The Hypopiezotolerant Bacterium, Serratia liquefaciens, Failed to Grow in Mars Analog Soils under Simulated Martian Conditions at 7 hPa.
Andrew C SchuergerRebecca L MickolPetra SchwendnerPublished in: Life (Basel, Switzerland) (2020)
The search for life on Mars is predicated on the idea that Earth and Mars life (if present) should be both carbon- and water-based with similar forms of evolution. However, the astrobiology community can currently only investigate plausible Martian microbial ecosystems by using Terran life-forms as proxies.

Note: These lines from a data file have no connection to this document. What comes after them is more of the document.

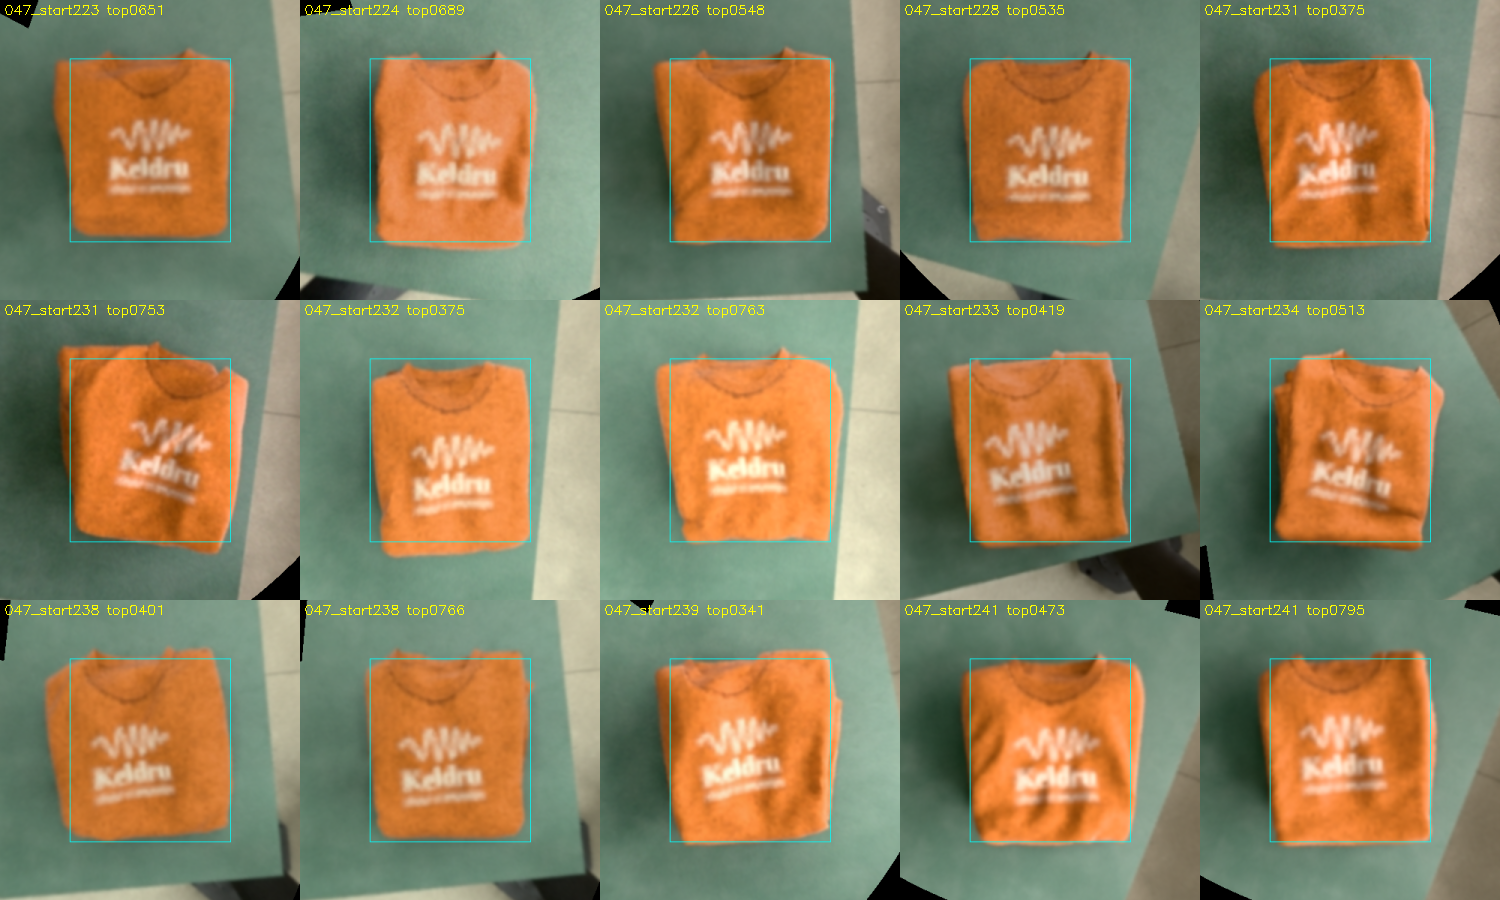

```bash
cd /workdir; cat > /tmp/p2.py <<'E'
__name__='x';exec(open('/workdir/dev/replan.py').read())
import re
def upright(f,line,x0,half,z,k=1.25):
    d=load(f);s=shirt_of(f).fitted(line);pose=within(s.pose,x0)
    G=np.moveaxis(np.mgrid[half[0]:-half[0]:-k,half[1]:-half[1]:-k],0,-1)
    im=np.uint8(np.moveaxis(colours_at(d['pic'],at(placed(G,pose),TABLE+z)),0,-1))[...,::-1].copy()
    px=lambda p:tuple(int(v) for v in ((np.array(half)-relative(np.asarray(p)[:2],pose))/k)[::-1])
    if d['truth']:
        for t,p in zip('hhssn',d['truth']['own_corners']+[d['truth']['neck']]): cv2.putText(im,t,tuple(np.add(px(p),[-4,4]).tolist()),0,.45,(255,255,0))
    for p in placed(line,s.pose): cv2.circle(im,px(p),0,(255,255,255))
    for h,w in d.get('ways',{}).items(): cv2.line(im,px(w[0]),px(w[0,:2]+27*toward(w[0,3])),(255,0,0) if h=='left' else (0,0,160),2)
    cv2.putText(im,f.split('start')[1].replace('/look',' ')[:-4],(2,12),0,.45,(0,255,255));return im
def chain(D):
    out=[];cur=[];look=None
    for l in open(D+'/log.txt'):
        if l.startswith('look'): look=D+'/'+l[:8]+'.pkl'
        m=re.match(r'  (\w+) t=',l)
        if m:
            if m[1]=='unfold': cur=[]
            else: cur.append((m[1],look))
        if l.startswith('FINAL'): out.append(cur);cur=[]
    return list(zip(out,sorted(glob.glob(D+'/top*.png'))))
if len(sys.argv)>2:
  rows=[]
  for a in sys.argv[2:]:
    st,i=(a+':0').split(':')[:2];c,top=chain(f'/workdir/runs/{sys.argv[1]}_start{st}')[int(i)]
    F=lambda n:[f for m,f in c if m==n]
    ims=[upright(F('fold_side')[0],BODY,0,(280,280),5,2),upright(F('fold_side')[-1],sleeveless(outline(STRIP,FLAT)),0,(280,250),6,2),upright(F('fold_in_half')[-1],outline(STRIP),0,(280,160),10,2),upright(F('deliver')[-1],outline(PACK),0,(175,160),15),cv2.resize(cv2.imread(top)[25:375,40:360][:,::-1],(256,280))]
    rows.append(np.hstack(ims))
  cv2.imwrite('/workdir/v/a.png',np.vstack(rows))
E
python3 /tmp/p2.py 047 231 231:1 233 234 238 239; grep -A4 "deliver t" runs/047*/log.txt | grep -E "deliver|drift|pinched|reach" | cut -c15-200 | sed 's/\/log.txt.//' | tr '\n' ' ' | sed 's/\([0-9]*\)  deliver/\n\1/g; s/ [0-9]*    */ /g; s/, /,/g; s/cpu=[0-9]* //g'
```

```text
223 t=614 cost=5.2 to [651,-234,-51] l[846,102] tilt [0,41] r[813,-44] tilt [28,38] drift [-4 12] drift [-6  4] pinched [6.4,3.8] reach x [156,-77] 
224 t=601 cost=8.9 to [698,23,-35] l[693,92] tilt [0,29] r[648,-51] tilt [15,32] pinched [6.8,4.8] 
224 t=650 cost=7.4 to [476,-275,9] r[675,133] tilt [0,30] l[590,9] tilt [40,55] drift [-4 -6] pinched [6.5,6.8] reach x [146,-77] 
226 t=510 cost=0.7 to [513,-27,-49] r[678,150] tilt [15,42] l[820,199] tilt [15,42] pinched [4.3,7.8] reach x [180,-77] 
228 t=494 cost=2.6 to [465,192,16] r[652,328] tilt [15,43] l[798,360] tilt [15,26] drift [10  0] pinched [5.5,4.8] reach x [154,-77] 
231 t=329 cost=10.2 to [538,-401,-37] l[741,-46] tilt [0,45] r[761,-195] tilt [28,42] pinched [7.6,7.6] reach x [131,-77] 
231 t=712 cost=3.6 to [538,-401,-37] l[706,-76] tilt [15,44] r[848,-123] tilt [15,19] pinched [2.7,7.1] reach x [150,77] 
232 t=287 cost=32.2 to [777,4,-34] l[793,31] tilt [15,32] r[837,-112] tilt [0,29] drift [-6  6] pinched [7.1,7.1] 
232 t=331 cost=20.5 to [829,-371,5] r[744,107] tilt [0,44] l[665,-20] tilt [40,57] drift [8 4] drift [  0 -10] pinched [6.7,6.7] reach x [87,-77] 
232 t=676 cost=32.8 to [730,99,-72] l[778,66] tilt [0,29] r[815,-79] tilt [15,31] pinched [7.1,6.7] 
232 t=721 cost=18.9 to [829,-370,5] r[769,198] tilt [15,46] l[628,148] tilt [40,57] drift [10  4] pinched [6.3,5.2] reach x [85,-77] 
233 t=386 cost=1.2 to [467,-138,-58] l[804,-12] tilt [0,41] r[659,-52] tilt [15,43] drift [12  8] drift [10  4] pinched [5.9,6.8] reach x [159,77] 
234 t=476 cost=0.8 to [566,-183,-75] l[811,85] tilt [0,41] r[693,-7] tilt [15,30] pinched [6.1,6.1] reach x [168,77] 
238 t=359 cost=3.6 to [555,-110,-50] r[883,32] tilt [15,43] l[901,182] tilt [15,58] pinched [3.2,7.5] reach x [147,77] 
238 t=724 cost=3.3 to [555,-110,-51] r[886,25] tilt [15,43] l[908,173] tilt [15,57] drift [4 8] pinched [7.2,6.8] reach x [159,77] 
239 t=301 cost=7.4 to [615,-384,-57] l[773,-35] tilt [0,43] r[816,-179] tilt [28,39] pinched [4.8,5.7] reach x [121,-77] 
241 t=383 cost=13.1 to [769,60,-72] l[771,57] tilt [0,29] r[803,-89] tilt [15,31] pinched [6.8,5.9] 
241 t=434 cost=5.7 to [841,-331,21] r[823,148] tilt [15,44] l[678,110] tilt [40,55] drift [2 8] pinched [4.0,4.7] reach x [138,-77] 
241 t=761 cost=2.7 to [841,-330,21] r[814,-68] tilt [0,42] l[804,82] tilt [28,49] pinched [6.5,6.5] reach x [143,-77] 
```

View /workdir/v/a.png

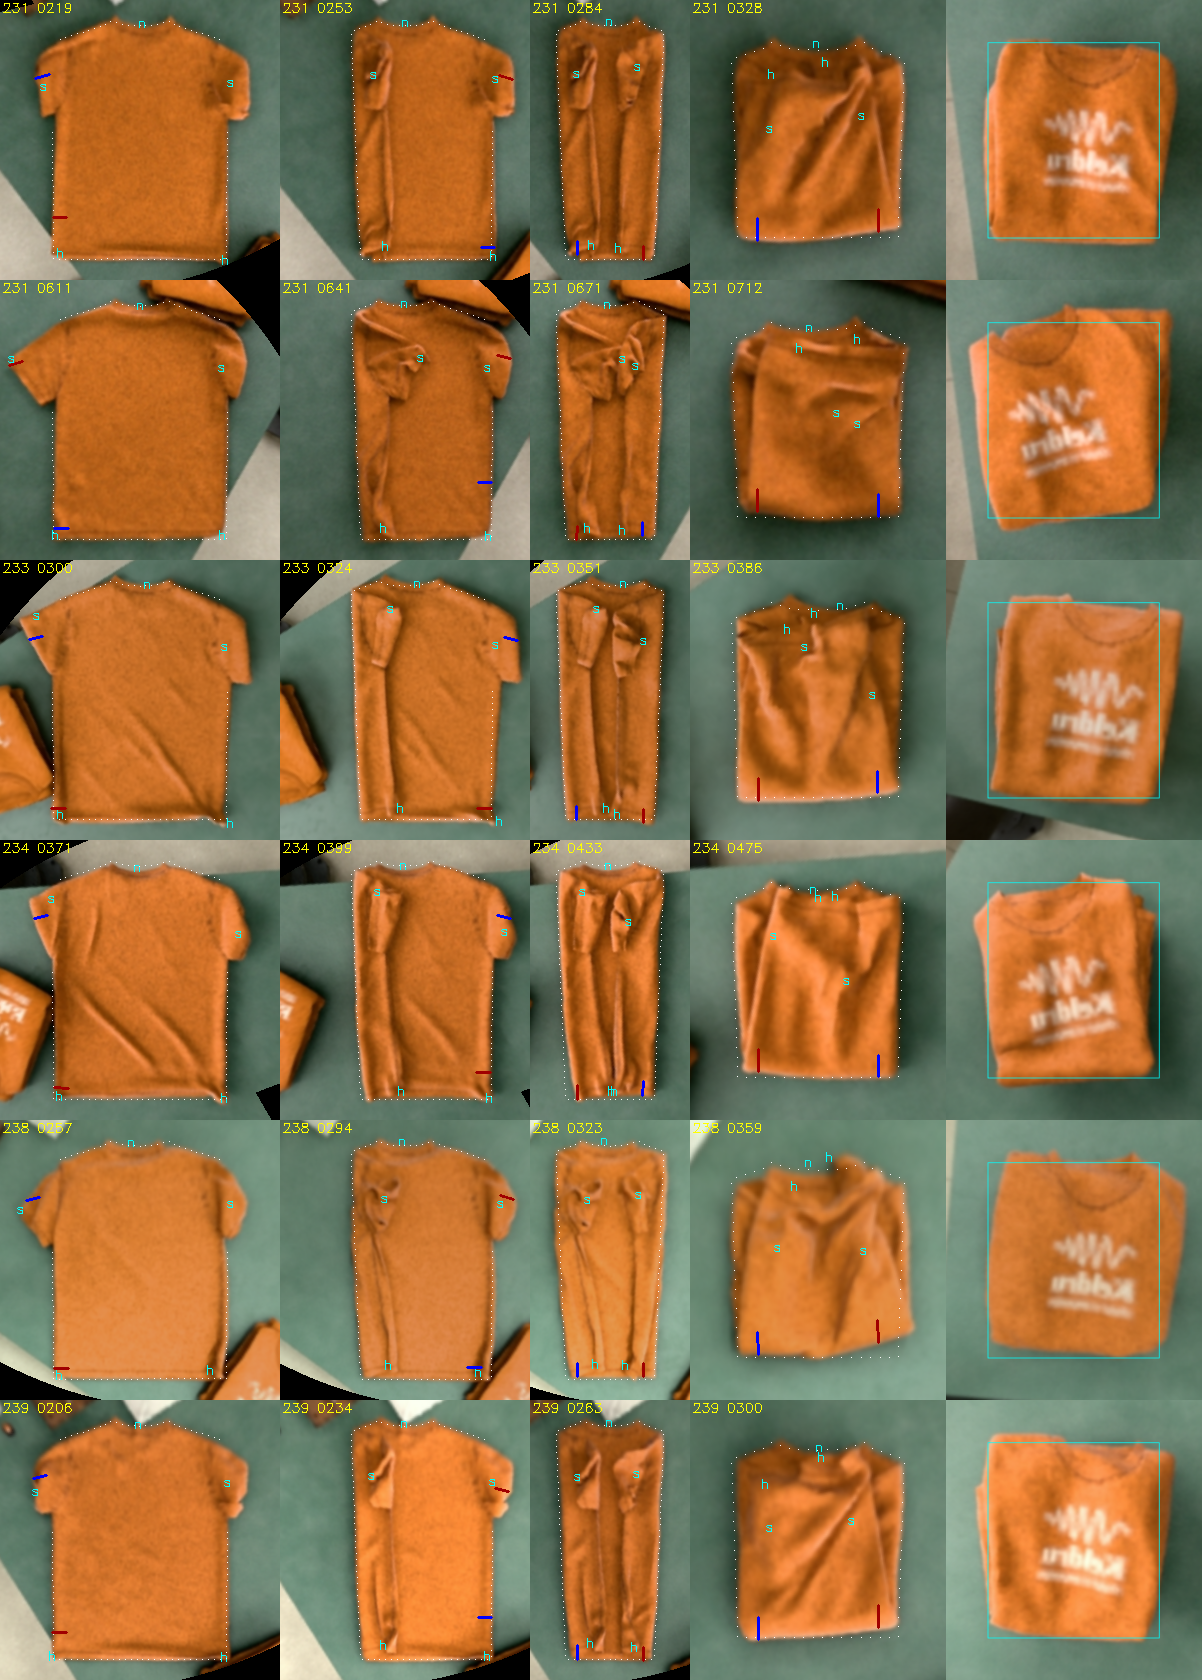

In order to examine how life might persist on Mars, we used a hypopiezotolerant bacterium (def., able to grow at 7-10 hPa)-Serratia liquefaciens-in growth assays with four Mars analog soils conducted under a subset of simulated Martian conditions including 7 hPa, 0 °C, and a CO2-enriched anoxic atmosphere (called low-PTA conditions). The four Mars analog soils included an Aeolian dust analog, the Mars JSC-1 analog, a Phoenix lander-site simulant, and a high-Salts analog. Serratia liquefaciens cells were able to grow at 30 °C in a liquid minimal basal medium (MBM) supplemented with 10- or 20-mM sucrose, Spizizen salts, and micronutrients. When the four analog soils were doped with both MBM and cells of S. liquefaciens, and subsequently incubated at 30 °C for 72 h, cell densities increased between 2-logs (Phoenix analog) and 4-logs (Aeolian and JSC-1 analogs); the Salts analog led to complete inactivation of S. liquefaciens within 24 h. In contrast, when the experiment was repeated, but incubated under low-PTA conditions, S. liquefaciens cells were either killed immediately by the Salts analog, or decreased by > 5 logs over 28 d by the Aeolian, JSC-1, and Phoenix analogs. The failure of S. liquefaciens to grow in the analog soils under low-PTA conditions was attributed to the synergistic interactions among six factors (i.e., low pressure, low temperature, anoxic atmosphere (i.e., the low-PTA conditions), low-pH in the Salts soil, dissolved salts in all analogs, and oligotrophic conditions) that increased the biocidal or inhibitory conditions within the analog soils. Results suggest that even if a hypopiezotolerant Terran microbe is displaced from a spacecraft surface on Mars, and lands in a hydrated and nutrient-rich niche, growth in the Martian regolith is not automatically assured.